Domingos da Cruz que retoma a “educação de Maria mãe de Jesus” explora os dez princípios que Augusto Cury expôs. Este último autor partiu das hipóteses mais comuns entre os pedagogos cristãos que “conceptualizam”, a partir das virtudes de Jesus, toda moldura que serviu para educação do mesmo. Ainda que seja “pressuposições potencialmente hipotéticas”, elas desenvolvem, sobremaneira, a “educação contemporânea” baseada na Liberdade e exploração das capacidades que apresenta o “sujeito” ao longo da sua aprendizagem. Ora, o autor de Ética educativa à luz da racionalidade, analisa os dez princípios.


O que é mais interessante ainda, o autor chega a estabelecer um quadro axiológico dos valores que esta “educação de Maria, mãe de Jesus” proporciona. Ele cita cerca de dezasseis grupos de valores.
Embora relativamente diferente, a nossa visão da educação baseada na “Razão Tolerante” seria a seguinte: na base desta pirâmide deve existir o “Amor ao próximo (Solidariedade) como valor social”, que proporciona: “liberdade como valor interpessoal” e “Auto-crítica como valor intra-pessoal”. As relações destes valores promovem a Justiça. Por isto, “Justiça como valor social” só é alcançado por um lado, “Honestidade como valor intra-pessoal” e, por outro, “Afabilidade como valor interpessoal”. Com a Justiça, pode se estabelecer o Trabalho: o “Trabalho como valor social” faculta “Criatividade como valor intra-pessoal” e “Compromisso como valor interpessoal”. Visto que perante a Justiça, os “sujeitos” são herdeiros de capitais sociais, culturais e académicos desiguais, a “Paz como valor social” parece ser condicionada pela “Auto-estima como valor intra-pessoal” e pela “Reconciliação como valor interpessoal”. Finalmente, no cume desta pirâmide, teremos “Progresso como valor social” baseado na “Criatividade como valor intra-pessoal” e na “Concorrência como valor interpessoal”.

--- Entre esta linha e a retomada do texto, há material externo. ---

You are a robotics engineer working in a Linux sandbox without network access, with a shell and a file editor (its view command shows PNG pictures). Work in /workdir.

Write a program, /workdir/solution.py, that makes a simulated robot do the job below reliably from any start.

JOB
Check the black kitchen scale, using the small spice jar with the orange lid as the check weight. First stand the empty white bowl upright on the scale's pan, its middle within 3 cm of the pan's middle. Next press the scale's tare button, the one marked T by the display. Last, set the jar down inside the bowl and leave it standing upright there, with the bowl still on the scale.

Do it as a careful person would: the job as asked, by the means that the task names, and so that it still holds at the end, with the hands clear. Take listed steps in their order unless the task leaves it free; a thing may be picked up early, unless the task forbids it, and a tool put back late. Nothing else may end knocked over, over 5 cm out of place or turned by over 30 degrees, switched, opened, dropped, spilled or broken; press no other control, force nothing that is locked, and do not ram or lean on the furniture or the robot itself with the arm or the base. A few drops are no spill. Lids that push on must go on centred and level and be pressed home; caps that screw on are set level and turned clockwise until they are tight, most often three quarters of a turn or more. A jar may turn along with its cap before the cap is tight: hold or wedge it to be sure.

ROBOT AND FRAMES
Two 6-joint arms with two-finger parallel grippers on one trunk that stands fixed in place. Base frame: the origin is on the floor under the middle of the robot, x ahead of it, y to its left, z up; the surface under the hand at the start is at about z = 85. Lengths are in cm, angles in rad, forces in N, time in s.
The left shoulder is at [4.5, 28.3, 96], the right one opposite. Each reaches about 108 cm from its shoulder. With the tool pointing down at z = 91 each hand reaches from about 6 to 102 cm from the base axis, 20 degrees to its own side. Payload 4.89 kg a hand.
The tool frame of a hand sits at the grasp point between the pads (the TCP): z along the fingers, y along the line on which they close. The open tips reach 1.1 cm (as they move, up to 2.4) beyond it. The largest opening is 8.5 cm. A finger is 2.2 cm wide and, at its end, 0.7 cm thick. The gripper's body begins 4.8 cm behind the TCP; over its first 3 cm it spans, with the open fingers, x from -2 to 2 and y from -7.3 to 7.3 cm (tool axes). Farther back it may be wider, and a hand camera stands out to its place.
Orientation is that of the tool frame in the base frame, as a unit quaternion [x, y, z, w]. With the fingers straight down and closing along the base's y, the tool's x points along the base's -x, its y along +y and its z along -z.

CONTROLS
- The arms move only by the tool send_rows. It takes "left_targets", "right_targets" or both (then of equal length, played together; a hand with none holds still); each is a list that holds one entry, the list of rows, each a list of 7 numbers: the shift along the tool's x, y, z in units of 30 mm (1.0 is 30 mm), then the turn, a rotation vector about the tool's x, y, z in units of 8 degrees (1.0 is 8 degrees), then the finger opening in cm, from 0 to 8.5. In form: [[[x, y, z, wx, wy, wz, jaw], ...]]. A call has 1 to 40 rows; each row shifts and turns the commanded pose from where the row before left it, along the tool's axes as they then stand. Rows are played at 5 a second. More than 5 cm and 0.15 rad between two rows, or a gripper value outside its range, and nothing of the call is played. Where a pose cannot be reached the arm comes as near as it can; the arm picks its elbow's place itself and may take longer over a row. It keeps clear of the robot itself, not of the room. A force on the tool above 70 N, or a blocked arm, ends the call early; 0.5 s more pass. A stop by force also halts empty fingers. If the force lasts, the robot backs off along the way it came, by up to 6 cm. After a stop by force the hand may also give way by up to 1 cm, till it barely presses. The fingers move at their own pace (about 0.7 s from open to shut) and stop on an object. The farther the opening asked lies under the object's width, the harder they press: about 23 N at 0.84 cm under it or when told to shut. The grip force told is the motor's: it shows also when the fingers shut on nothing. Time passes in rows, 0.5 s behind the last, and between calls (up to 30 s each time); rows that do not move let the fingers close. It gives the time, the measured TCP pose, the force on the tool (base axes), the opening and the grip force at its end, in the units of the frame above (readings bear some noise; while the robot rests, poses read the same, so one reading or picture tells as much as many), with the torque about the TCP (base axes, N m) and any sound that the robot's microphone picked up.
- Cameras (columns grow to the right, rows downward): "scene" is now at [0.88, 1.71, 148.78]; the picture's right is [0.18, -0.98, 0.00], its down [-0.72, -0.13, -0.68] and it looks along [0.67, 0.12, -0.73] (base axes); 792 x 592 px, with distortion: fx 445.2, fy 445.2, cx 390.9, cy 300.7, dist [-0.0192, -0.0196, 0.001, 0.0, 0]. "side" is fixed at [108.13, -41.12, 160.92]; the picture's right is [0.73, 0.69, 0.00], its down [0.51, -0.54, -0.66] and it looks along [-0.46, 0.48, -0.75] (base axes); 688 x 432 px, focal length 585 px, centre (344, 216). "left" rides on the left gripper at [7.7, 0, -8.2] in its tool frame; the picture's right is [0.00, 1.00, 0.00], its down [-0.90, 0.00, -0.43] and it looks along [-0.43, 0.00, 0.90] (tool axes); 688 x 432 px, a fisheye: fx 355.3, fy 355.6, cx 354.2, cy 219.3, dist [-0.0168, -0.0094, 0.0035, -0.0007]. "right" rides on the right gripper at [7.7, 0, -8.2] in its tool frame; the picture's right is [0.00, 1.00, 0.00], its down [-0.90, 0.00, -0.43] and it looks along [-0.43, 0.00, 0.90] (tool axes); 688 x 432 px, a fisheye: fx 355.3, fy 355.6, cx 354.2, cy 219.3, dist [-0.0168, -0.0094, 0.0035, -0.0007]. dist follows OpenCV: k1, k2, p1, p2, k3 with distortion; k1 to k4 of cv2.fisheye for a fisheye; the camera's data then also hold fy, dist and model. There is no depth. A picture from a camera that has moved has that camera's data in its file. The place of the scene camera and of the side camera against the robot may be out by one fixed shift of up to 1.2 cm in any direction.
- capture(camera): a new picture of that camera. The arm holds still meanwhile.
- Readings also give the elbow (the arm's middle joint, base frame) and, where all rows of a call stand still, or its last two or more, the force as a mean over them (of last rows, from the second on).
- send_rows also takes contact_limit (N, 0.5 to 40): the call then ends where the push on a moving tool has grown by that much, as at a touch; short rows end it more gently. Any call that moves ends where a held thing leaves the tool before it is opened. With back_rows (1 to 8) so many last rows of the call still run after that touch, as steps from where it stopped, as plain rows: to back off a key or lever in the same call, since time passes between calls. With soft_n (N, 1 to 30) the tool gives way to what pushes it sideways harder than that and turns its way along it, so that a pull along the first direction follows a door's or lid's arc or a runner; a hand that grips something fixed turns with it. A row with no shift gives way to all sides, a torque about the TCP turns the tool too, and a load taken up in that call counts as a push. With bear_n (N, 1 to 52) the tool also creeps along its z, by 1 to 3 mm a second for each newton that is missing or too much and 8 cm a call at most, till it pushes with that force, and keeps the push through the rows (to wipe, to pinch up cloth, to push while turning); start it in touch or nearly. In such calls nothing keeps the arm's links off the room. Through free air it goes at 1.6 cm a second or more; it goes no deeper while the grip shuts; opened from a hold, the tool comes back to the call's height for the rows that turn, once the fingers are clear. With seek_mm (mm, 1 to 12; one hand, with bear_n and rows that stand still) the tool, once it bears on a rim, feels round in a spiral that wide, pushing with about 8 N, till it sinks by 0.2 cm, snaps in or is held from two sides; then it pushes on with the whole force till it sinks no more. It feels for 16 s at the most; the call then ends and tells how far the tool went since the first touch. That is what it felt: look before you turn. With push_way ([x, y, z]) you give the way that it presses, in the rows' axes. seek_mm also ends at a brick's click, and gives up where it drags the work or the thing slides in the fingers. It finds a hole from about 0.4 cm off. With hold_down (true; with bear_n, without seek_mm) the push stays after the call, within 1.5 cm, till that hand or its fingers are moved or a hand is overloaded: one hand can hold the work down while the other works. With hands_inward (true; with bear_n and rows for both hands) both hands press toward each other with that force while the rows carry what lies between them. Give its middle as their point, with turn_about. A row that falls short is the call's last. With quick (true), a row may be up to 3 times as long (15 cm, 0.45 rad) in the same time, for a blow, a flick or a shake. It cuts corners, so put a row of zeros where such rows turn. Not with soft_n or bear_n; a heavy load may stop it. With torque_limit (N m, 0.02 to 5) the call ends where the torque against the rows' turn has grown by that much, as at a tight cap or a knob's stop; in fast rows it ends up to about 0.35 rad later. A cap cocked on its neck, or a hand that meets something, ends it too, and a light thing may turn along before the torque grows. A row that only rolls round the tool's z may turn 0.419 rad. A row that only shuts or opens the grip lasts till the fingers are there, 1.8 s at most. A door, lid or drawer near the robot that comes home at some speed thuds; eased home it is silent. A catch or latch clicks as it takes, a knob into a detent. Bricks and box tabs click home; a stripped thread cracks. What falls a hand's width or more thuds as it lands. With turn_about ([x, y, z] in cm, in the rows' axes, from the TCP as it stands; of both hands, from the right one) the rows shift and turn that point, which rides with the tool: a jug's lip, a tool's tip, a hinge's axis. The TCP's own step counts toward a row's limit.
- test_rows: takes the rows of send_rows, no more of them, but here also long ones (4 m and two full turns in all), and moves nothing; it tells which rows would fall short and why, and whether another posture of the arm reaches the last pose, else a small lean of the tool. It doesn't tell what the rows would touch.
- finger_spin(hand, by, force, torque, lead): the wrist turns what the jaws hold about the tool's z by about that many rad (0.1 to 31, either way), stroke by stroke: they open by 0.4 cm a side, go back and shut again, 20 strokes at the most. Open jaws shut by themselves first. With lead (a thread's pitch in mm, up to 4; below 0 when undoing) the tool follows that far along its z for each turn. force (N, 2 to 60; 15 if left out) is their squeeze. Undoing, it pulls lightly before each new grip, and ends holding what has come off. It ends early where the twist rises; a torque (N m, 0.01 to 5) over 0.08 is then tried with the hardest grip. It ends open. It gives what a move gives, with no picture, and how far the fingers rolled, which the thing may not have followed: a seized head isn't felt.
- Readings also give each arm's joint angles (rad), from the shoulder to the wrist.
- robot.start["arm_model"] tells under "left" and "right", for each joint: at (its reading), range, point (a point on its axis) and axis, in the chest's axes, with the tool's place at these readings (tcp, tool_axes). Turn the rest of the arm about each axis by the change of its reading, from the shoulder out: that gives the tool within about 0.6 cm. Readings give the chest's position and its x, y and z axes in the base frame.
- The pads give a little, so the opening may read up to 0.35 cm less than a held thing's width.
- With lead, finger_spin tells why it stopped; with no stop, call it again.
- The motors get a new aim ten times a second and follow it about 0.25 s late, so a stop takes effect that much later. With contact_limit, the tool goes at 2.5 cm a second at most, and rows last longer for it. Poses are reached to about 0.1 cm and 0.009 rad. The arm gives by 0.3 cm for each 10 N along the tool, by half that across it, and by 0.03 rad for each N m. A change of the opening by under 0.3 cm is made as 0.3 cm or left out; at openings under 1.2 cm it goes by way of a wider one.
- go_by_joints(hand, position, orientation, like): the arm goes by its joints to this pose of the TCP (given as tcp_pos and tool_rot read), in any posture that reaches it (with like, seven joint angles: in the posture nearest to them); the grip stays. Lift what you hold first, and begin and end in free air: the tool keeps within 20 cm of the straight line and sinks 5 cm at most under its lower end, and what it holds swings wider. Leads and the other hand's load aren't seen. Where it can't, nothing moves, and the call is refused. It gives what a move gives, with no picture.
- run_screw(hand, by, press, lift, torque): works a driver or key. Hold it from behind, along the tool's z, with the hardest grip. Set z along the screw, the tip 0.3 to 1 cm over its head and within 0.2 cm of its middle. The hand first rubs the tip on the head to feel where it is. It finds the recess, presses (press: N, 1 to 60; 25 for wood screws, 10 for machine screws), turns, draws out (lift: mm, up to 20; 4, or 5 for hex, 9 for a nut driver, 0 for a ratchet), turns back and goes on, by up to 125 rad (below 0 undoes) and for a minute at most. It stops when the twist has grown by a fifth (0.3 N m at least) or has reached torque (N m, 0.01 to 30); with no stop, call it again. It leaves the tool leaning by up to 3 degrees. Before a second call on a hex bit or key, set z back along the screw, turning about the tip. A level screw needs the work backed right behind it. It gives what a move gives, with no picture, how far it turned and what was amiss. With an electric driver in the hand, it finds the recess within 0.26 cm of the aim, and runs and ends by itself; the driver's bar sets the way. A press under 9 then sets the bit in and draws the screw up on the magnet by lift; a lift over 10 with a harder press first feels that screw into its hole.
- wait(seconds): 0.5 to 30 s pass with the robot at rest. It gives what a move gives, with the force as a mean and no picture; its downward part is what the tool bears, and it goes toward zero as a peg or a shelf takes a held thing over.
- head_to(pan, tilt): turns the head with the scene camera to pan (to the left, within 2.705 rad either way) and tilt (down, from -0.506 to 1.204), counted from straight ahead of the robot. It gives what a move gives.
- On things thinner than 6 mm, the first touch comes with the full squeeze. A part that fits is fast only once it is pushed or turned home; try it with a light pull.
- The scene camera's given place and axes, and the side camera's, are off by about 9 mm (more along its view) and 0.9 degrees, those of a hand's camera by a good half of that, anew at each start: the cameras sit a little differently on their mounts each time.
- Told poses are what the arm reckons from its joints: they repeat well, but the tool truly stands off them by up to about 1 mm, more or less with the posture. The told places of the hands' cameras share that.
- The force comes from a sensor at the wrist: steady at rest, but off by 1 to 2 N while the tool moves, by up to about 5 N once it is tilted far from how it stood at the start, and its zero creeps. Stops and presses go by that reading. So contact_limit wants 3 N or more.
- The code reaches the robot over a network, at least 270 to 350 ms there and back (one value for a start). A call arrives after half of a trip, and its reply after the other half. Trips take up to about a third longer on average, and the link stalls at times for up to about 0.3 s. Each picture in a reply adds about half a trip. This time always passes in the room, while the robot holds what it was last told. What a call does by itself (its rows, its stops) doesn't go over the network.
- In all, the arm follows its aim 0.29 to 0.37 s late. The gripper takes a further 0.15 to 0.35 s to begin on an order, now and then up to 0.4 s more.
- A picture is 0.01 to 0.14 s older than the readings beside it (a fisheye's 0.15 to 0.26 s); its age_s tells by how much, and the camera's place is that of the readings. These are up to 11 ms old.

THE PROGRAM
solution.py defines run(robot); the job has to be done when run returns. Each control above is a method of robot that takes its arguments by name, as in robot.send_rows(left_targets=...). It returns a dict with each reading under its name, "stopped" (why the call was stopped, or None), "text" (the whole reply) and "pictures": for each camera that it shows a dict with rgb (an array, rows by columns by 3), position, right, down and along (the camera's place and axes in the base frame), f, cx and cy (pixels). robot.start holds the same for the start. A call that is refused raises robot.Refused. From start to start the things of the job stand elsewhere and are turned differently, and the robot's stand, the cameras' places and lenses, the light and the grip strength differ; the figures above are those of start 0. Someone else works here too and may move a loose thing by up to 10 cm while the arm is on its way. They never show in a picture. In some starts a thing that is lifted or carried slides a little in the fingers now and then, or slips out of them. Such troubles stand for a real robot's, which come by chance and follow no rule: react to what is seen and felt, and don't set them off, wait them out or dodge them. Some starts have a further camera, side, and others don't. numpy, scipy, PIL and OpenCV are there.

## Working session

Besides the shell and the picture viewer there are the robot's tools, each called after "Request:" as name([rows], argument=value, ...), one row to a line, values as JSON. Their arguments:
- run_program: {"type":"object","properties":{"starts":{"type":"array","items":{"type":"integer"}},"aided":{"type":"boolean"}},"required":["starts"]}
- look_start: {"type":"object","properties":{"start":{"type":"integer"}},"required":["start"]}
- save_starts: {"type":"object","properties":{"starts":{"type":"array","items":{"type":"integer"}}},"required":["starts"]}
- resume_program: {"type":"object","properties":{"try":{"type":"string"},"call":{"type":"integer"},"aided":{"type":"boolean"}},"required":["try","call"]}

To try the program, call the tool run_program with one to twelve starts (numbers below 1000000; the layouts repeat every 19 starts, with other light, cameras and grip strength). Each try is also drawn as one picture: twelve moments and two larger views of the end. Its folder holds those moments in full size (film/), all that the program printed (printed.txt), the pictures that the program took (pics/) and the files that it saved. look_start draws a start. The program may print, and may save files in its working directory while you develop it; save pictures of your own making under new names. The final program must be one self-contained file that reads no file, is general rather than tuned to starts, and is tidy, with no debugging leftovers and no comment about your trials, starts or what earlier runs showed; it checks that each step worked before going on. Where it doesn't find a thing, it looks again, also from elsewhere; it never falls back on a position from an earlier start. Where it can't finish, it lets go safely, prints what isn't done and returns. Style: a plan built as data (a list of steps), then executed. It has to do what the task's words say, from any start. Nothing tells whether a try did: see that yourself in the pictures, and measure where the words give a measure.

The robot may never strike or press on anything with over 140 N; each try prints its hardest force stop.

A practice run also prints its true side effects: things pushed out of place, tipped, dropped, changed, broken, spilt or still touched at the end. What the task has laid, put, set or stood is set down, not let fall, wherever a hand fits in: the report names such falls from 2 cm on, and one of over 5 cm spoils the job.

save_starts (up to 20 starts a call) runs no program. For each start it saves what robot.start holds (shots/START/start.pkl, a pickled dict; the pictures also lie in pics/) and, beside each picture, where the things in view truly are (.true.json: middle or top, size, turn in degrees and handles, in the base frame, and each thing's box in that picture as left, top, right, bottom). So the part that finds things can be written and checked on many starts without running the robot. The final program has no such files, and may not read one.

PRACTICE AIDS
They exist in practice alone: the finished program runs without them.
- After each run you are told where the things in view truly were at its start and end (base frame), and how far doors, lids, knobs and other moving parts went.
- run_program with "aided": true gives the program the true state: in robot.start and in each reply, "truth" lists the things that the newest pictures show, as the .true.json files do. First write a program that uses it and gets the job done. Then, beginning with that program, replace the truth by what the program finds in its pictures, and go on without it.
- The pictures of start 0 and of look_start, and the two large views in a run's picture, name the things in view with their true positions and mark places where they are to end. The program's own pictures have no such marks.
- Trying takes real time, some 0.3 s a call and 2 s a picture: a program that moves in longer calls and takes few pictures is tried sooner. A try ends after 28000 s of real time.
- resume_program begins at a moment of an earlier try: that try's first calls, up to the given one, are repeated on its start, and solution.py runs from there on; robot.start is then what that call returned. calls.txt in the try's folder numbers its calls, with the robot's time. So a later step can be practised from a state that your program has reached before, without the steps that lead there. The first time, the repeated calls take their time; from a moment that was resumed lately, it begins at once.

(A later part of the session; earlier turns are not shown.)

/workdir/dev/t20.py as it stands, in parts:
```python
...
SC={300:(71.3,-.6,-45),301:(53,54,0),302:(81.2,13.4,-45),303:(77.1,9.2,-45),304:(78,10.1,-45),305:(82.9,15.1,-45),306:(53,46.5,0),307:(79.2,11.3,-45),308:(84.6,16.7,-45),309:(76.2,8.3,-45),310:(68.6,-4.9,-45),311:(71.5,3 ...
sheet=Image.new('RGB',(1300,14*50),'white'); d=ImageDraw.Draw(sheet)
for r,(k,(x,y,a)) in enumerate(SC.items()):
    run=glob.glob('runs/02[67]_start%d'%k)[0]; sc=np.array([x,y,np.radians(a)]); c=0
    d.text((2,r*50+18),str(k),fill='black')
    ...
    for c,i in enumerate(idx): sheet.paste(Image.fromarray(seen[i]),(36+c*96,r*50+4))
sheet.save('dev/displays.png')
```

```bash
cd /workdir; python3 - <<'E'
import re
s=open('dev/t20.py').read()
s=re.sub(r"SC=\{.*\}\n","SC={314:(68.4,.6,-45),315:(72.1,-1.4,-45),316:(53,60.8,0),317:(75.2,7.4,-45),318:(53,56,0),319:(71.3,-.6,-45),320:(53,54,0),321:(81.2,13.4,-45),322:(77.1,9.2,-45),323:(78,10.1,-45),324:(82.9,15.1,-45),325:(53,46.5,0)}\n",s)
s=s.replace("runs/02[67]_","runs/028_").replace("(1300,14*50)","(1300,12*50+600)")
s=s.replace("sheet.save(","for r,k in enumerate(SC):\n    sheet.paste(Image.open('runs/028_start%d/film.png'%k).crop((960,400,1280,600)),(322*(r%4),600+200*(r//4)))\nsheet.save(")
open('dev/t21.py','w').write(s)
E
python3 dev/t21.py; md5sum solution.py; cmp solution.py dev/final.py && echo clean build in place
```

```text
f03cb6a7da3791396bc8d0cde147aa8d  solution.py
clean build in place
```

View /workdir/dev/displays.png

Voltamos ao Domingos da Cruz. Com o seu quadro sinóptico dos valores, ele desenvolve – dentro da Lógica que se serve para estruturar as cadeias das relações entre os valores – a sua teoria perante os problemas actuais da educação, onde a Internet, Videogame, Televisão (programas da Televisão), etc. têm servido de veículo consistente da informação. Quer dizer, estes instrumentos modernos cuja comunicabilidade perpetra hoje o sistema educacional, os programas académicos e invadem, sobremaneira, os “espaços da Educação” proporcionam uma série de problema que, na visão do autor deste texto, precisaria algumas Reformas com a filosofia da “educação de Maria, mãe de Jesus”. Aliás, o autor identificou alguns destes problemas, criticou e apresentou as suas leituras correctivas.


Nas recomendações finais, a “Educação de Maria, mãe de Jesus” (o autor prefere Pedagogia de Maria) é retomada como “pretexto” de repensar sobre as marginalizações arbitrárias do “sujeito feminino”. E, se algumas teorias da Psicologia recomendam a figura do “sujeito feminino” na educação do Homem – quer que seja sua missão de vida ou na vida – este apelo me parece justo, e Angola teve “filhas”dignas que possam servir de exemplo. A mwêne (soberana) Ñjîng’a Mbândi, por exemplo.